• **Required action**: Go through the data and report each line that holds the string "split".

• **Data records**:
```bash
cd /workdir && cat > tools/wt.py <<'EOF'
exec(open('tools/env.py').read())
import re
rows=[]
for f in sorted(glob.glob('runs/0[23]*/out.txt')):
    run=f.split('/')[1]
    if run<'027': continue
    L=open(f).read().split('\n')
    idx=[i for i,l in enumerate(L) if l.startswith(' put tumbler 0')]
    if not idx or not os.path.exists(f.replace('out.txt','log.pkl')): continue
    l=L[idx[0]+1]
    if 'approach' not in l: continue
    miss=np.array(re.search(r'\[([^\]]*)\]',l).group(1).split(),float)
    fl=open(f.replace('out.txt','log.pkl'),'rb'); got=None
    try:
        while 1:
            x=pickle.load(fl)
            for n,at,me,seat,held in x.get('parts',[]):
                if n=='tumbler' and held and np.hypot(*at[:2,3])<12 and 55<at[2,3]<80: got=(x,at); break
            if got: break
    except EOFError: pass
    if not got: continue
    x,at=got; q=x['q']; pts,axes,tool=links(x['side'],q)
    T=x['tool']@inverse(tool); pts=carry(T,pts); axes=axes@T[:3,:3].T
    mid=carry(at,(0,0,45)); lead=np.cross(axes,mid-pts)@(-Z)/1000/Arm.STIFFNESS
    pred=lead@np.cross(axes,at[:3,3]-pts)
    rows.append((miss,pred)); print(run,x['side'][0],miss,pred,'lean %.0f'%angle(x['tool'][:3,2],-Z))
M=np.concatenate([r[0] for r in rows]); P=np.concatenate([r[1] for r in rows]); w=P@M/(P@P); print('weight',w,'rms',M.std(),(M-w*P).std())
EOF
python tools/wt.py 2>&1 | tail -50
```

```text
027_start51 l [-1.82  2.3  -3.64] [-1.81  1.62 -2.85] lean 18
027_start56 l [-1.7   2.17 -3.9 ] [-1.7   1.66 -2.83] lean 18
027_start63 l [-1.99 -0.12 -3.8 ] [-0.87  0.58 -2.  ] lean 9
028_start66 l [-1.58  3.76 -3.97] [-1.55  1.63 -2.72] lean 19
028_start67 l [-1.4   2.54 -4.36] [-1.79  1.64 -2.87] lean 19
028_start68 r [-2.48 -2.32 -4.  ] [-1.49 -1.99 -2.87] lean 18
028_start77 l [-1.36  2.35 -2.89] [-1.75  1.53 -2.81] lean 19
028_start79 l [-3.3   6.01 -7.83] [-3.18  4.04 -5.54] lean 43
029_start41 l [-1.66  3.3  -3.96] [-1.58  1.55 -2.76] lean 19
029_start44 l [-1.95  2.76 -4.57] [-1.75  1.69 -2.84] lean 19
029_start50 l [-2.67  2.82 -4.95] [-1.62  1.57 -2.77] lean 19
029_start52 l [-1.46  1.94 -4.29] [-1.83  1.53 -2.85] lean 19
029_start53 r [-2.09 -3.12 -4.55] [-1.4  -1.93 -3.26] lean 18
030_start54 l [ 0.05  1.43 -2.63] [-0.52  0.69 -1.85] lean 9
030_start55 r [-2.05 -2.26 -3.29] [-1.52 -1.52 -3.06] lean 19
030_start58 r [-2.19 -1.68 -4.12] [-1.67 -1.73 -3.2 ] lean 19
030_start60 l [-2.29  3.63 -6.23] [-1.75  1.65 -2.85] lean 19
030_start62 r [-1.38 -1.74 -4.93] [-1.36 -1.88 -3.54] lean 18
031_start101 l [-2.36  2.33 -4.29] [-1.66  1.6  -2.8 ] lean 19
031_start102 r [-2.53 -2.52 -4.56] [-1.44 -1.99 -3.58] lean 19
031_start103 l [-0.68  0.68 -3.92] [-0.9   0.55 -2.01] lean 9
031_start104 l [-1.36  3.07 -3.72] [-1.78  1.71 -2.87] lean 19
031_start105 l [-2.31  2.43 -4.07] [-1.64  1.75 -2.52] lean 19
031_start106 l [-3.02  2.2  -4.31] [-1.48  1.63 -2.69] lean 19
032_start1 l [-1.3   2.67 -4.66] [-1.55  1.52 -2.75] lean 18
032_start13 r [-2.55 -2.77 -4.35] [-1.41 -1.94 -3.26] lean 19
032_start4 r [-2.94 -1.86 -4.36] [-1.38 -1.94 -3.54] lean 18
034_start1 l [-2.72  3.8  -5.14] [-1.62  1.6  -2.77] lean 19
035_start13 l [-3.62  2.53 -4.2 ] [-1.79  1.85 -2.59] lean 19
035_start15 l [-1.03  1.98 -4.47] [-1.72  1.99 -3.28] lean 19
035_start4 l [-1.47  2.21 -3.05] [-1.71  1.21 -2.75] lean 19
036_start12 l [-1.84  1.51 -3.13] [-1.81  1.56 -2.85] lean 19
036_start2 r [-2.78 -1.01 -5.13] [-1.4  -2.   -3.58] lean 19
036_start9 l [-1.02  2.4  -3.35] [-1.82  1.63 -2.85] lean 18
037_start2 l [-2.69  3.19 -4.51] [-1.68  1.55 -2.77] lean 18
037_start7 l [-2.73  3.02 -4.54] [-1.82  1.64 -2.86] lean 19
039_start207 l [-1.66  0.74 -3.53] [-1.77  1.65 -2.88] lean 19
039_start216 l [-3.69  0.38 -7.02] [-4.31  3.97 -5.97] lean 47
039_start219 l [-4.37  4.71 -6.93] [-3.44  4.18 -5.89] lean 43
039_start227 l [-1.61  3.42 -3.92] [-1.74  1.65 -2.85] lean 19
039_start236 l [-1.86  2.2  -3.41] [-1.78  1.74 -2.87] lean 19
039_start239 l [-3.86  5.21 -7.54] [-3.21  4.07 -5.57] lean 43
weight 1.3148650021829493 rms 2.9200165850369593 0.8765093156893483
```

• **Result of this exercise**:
    run=f.split('/')[1]
    L=open(f).read().split('\n')
    miss=np.array(re.search(r'\[([^\]]*)\]',l).group(1).split(),float)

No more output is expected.